In gradually tightening policy via the taper, the Fed risks completely derailing the already tepid housing recovery. If home values rotate lower once again, it could threaten to derail the broader economic recovery as well.

In an article yesterday, The Wall Street Journal called the recovery “one of the most lackluster in modern times.” Said “recovery” is also now approaching the mean duration of post-WWII recoveries. We risk falling into the next recession, before the country has fully recovered from the last one.

If that were to happen, arguably all bets would be off with the Fed. They would likely flood the market with dollars yet again, and ramp the QE back up in an effort to underpin asset prices and the economy.

And speaking of cycles: It would seem that the corrective pullback in the gold market is very long in the tooth as well.

The World Gold Council studied the twelve gold price pullbacks of 20% or more, going back to 1970. The average length of those corrections was 18 months. The most recent correction lasted 28-months, assuming that it ended in December 2013. The average rebound after these corrective periods has been 69%.

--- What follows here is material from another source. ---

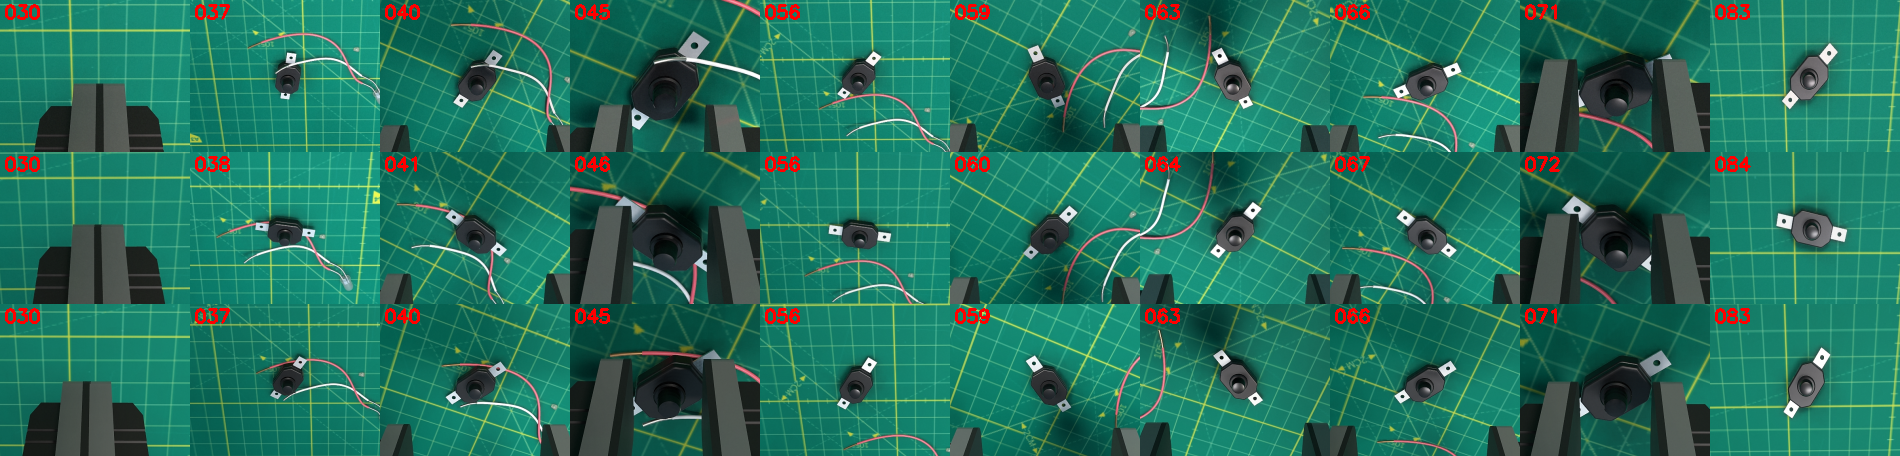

I encourage you to read our latest Review & Outlook entitled Pullbacks-retracements study points to solid gold buying opportunity to get our own Michael Kosares’ take on the topic, which is summed up in this quote:

“If we apply the 69% average retracement figure to the $1185 bottom that came in December, 2013, it would put the gold price back at the $2000 per ounce level sometime over the next two years.”